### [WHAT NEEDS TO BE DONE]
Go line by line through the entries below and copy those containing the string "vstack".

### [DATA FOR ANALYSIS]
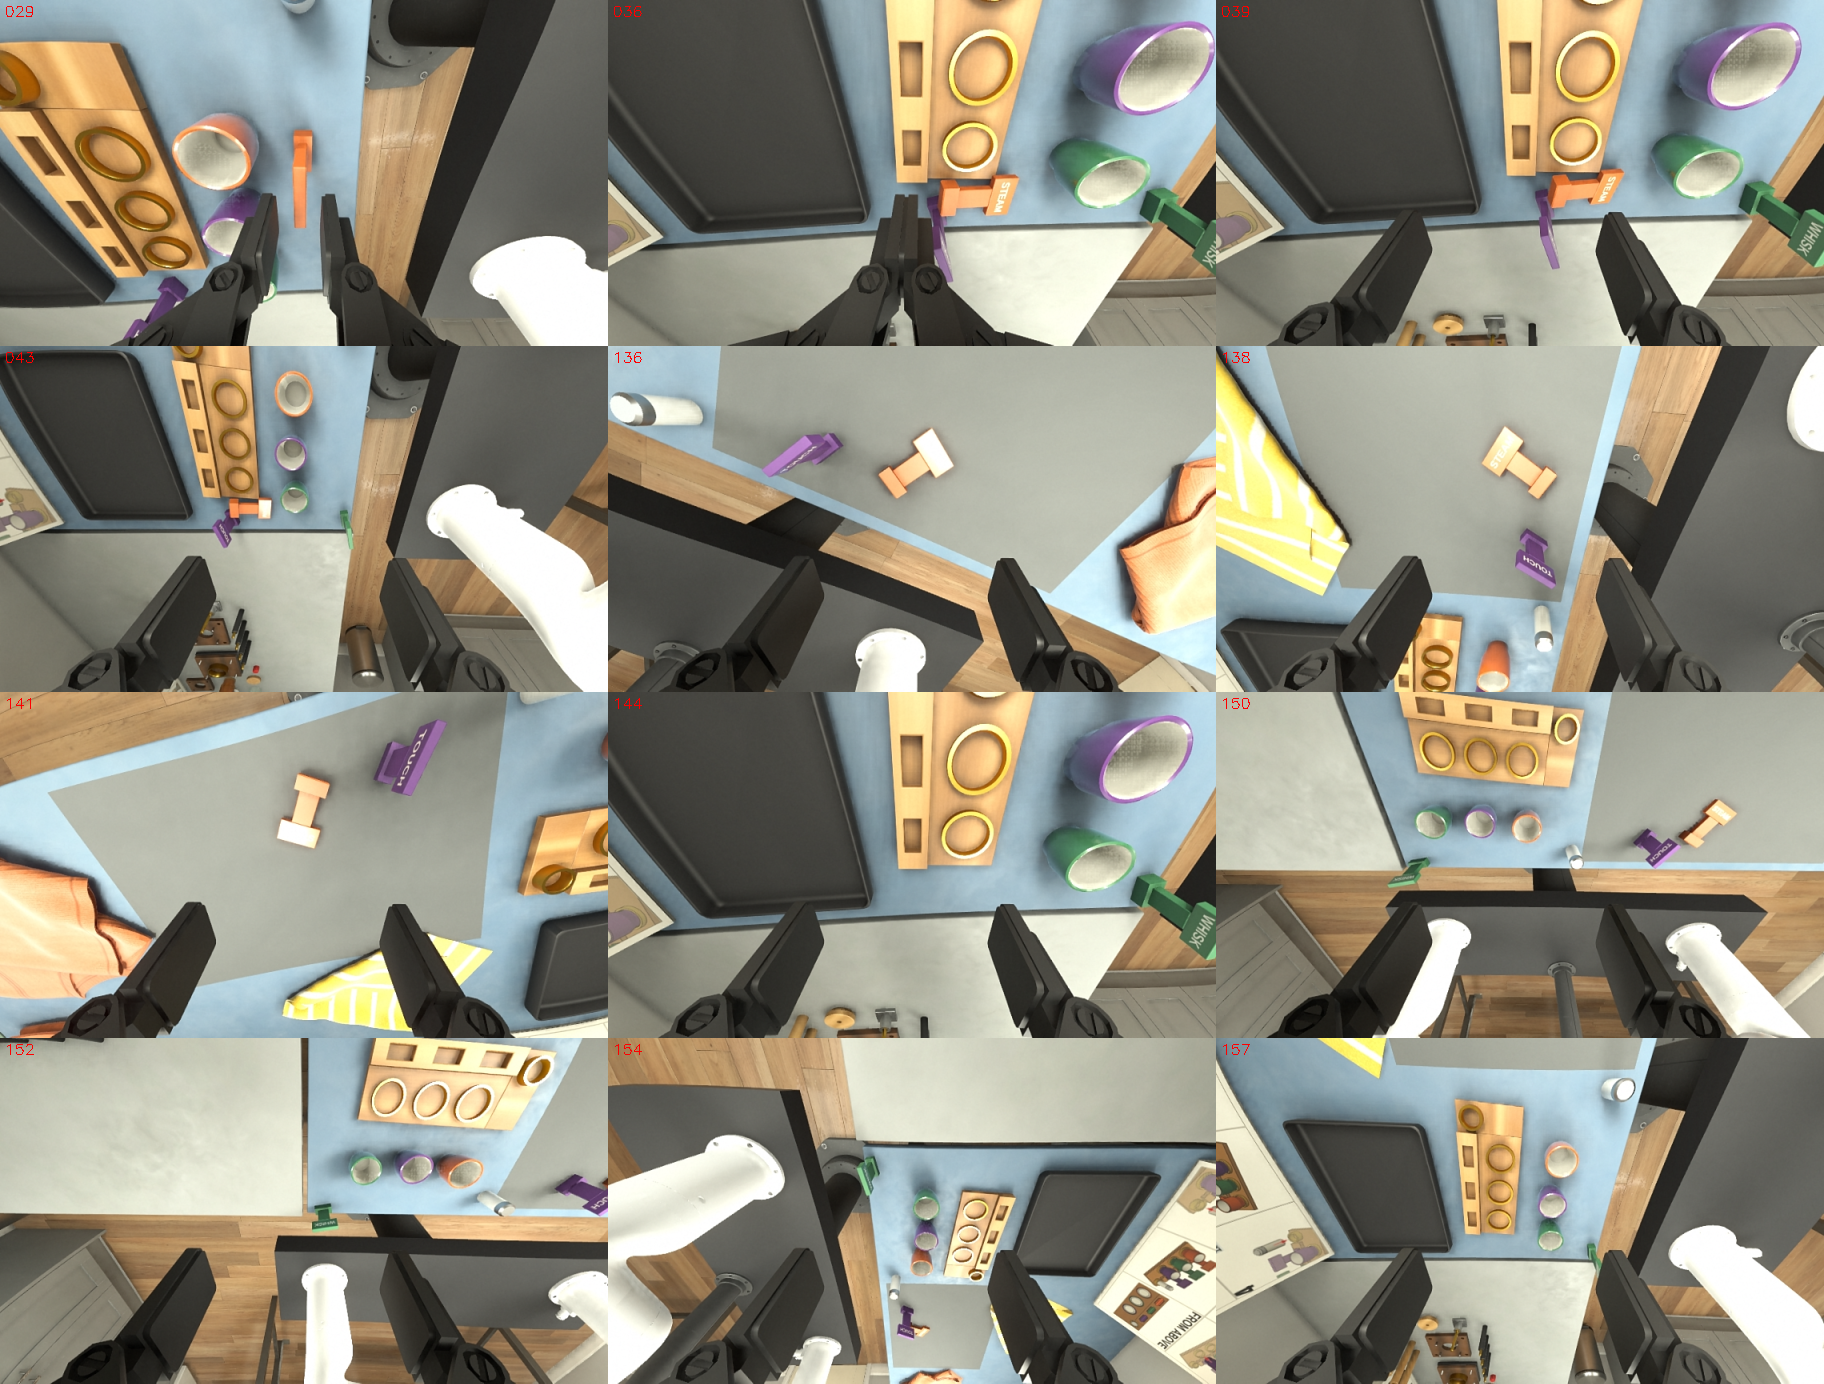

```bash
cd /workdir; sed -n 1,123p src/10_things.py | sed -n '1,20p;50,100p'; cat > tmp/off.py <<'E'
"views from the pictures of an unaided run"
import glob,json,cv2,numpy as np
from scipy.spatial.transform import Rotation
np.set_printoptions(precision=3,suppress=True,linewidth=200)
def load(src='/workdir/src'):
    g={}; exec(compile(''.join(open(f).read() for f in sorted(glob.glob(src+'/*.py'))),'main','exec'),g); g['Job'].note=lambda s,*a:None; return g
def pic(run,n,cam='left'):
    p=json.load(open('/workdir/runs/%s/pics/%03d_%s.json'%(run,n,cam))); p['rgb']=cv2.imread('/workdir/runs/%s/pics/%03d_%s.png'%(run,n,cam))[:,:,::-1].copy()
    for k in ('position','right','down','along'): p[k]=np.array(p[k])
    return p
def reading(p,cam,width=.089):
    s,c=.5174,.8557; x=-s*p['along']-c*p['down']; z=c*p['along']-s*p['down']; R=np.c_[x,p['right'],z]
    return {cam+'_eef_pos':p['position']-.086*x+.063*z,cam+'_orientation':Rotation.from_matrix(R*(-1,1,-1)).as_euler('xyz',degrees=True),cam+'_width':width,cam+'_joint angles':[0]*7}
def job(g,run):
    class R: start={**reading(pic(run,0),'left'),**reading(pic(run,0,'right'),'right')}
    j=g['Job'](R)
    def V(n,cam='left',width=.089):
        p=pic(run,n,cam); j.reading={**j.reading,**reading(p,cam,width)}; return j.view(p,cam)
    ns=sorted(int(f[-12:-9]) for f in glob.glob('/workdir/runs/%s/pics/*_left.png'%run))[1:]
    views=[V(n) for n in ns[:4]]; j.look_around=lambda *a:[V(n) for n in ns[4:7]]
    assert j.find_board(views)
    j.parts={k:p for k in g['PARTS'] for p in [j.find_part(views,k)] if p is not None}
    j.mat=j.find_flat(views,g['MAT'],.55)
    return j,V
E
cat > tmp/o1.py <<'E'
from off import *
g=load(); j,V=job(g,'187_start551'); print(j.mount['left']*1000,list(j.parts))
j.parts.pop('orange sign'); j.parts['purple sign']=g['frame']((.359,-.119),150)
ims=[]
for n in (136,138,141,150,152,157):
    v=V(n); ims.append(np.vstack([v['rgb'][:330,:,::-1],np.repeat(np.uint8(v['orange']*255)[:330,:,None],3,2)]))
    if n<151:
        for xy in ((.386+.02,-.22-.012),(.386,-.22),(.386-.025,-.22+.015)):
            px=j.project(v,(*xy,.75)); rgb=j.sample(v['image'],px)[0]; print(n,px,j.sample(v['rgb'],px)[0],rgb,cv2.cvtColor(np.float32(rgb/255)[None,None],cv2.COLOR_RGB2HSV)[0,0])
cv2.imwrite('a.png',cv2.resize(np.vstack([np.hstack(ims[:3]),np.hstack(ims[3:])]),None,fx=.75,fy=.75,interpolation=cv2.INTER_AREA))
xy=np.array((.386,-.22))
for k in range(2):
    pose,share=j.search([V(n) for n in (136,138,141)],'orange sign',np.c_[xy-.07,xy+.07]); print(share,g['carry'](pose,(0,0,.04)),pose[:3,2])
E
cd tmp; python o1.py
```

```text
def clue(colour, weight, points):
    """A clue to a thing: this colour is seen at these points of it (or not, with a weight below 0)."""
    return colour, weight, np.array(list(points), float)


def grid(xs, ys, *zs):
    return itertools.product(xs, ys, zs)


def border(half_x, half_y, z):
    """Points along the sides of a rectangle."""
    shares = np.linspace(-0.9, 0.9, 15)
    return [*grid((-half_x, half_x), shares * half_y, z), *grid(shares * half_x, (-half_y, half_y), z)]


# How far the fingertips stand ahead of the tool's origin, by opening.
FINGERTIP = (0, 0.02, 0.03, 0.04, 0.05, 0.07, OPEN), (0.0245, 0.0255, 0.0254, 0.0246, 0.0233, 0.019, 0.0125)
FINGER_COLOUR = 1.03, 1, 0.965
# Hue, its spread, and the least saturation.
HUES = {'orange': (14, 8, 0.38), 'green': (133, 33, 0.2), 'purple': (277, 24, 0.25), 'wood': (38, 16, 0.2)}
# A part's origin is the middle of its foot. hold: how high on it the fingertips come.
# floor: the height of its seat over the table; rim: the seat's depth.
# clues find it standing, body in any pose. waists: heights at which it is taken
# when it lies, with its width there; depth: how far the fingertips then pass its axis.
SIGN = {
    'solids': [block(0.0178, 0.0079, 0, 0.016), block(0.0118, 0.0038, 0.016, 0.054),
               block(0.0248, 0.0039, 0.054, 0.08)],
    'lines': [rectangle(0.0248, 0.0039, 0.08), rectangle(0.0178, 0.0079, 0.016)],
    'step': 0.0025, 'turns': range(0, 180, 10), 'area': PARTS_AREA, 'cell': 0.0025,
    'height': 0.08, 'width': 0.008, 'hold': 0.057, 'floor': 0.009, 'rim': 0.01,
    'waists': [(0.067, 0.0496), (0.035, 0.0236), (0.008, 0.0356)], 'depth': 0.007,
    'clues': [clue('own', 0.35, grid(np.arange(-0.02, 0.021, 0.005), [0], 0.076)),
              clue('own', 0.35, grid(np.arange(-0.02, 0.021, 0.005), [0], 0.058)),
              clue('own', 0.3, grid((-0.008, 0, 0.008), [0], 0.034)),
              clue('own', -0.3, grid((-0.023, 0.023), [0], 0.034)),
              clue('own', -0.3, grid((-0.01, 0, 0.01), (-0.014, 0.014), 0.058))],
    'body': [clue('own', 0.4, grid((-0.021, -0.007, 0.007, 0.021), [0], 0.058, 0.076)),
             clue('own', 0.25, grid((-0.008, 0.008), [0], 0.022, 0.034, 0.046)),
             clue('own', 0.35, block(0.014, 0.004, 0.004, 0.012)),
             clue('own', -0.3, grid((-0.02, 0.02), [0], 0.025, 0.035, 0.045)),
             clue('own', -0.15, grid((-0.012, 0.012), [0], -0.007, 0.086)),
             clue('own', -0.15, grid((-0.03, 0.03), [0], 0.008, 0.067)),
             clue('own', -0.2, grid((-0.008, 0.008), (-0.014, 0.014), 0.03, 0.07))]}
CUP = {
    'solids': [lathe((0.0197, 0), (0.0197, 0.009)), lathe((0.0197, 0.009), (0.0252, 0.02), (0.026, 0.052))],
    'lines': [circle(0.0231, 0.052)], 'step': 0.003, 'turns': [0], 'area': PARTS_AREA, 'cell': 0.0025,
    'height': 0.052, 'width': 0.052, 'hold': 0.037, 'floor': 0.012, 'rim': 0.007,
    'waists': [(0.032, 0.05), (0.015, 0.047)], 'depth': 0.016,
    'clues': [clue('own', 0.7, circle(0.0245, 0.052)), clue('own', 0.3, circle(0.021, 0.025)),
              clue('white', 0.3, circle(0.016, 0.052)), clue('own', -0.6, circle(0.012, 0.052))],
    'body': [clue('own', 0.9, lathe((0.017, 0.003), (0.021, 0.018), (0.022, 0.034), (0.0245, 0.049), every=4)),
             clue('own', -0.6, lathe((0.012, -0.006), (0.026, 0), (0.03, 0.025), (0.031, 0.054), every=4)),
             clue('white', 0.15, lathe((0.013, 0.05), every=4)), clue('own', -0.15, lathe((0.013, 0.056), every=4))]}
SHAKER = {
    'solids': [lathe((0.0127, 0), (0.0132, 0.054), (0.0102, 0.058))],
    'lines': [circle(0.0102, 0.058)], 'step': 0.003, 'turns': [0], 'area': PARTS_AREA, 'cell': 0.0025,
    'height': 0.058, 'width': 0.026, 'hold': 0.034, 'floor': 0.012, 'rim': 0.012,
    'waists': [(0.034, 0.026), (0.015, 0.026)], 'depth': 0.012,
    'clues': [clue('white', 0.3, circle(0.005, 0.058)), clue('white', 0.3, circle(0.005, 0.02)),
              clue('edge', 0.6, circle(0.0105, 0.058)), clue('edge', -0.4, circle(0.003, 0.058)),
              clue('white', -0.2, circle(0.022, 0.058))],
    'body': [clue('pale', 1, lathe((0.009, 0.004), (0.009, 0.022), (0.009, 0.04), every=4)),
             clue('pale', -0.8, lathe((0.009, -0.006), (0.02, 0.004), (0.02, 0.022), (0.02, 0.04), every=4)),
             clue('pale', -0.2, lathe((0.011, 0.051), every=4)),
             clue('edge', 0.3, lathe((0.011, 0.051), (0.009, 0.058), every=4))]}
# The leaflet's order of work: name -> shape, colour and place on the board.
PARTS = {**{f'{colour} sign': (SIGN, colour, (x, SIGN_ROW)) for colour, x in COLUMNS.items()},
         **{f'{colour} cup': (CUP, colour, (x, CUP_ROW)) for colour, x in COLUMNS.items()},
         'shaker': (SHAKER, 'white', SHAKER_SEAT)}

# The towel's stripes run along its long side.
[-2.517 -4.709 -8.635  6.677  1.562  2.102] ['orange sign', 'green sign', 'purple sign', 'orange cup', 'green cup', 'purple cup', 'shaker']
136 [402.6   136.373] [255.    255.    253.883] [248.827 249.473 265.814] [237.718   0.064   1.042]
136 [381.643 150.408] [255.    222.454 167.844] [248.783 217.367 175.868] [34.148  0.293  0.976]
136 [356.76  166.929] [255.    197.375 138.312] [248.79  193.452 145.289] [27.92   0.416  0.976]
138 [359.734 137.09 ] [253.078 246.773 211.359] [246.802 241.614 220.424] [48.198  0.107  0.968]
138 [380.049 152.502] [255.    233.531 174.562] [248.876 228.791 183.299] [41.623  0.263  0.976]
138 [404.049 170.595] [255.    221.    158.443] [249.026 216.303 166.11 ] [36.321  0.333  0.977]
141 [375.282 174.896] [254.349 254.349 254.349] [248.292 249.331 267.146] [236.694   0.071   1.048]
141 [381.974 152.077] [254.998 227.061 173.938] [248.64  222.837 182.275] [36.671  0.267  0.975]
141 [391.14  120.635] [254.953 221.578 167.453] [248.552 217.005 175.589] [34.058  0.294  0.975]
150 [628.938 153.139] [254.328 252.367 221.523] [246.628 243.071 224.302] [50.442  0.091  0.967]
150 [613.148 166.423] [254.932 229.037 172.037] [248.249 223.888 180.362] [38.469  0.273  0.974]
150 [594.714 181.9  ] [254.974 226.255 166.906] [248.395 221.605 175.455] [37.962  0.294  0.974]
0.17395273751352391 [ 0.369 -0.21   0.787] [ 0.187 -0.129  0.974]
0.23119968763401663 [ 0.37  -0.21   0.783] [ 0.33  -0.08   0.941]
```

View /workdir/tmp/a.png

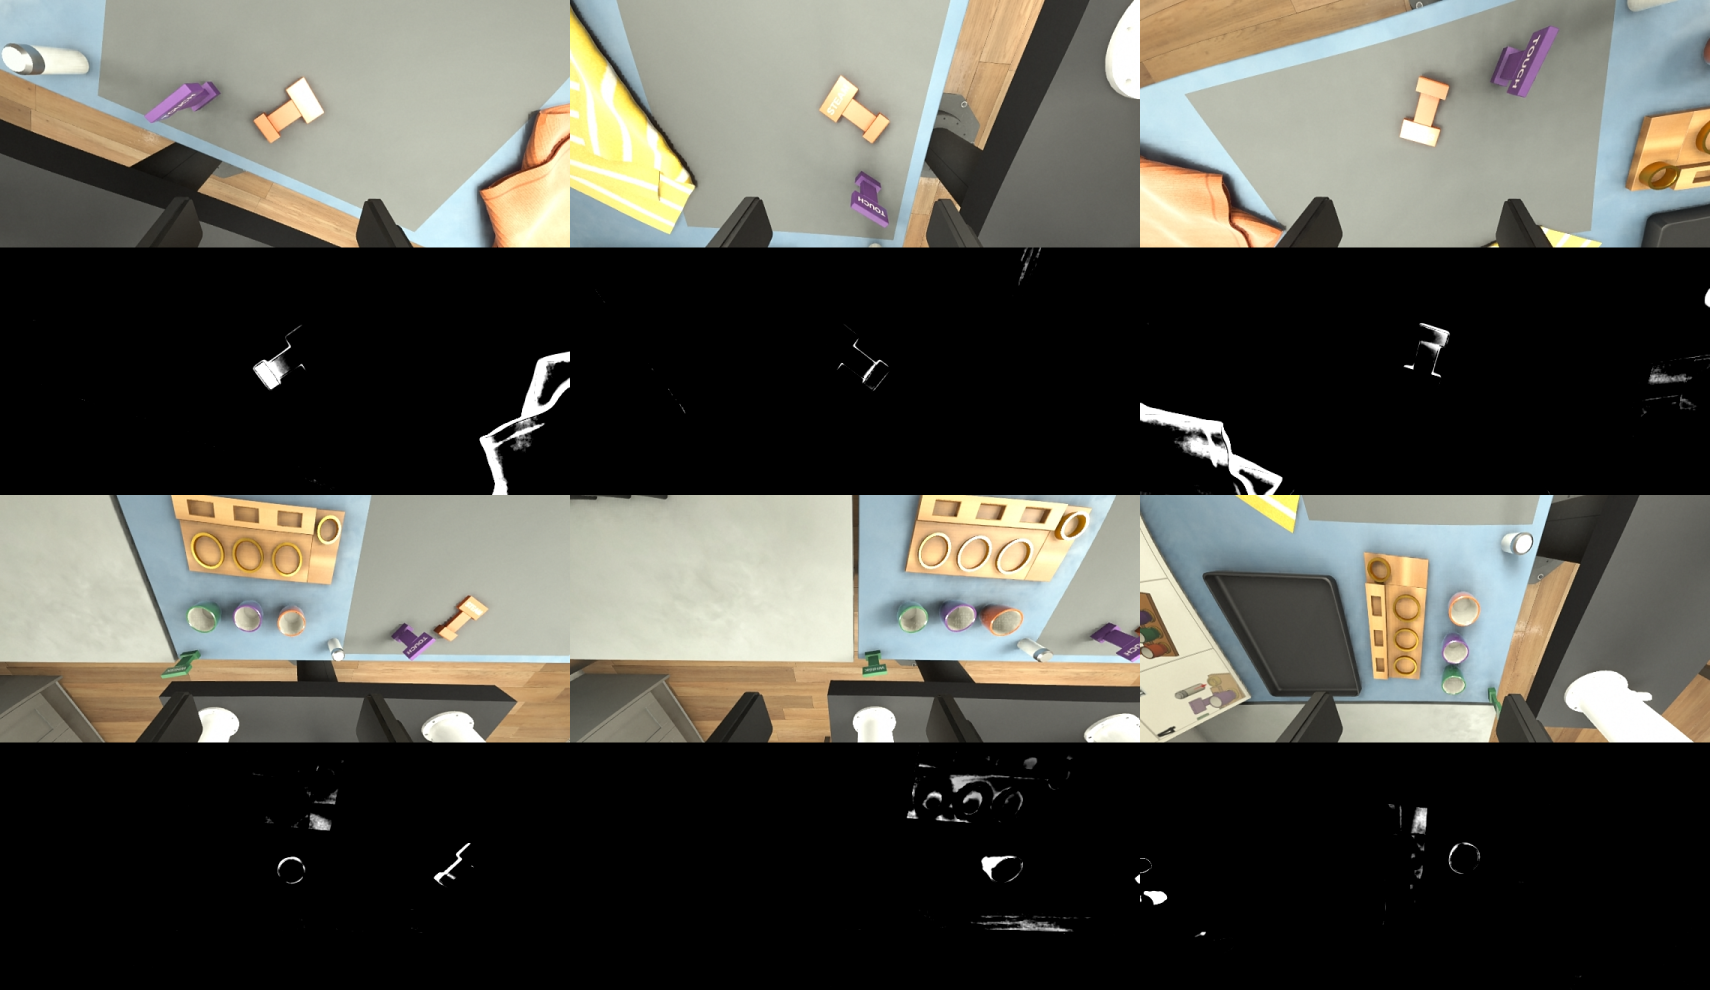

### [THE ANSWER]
    v=V(n); ims.append(np.vstack([v['rgb'][:330,:,::-1],np.repeat(np.uint8(v['orange']*255)[:330,:,None],3,2)]))
cv2.imwrite('a.png',cv2.resize(np.vstack([np.hstack(ims[:3]),np.hstack(ims[3:])]),None,fx=.75,fy=.75,interpolation=cv2.INTER_AREA))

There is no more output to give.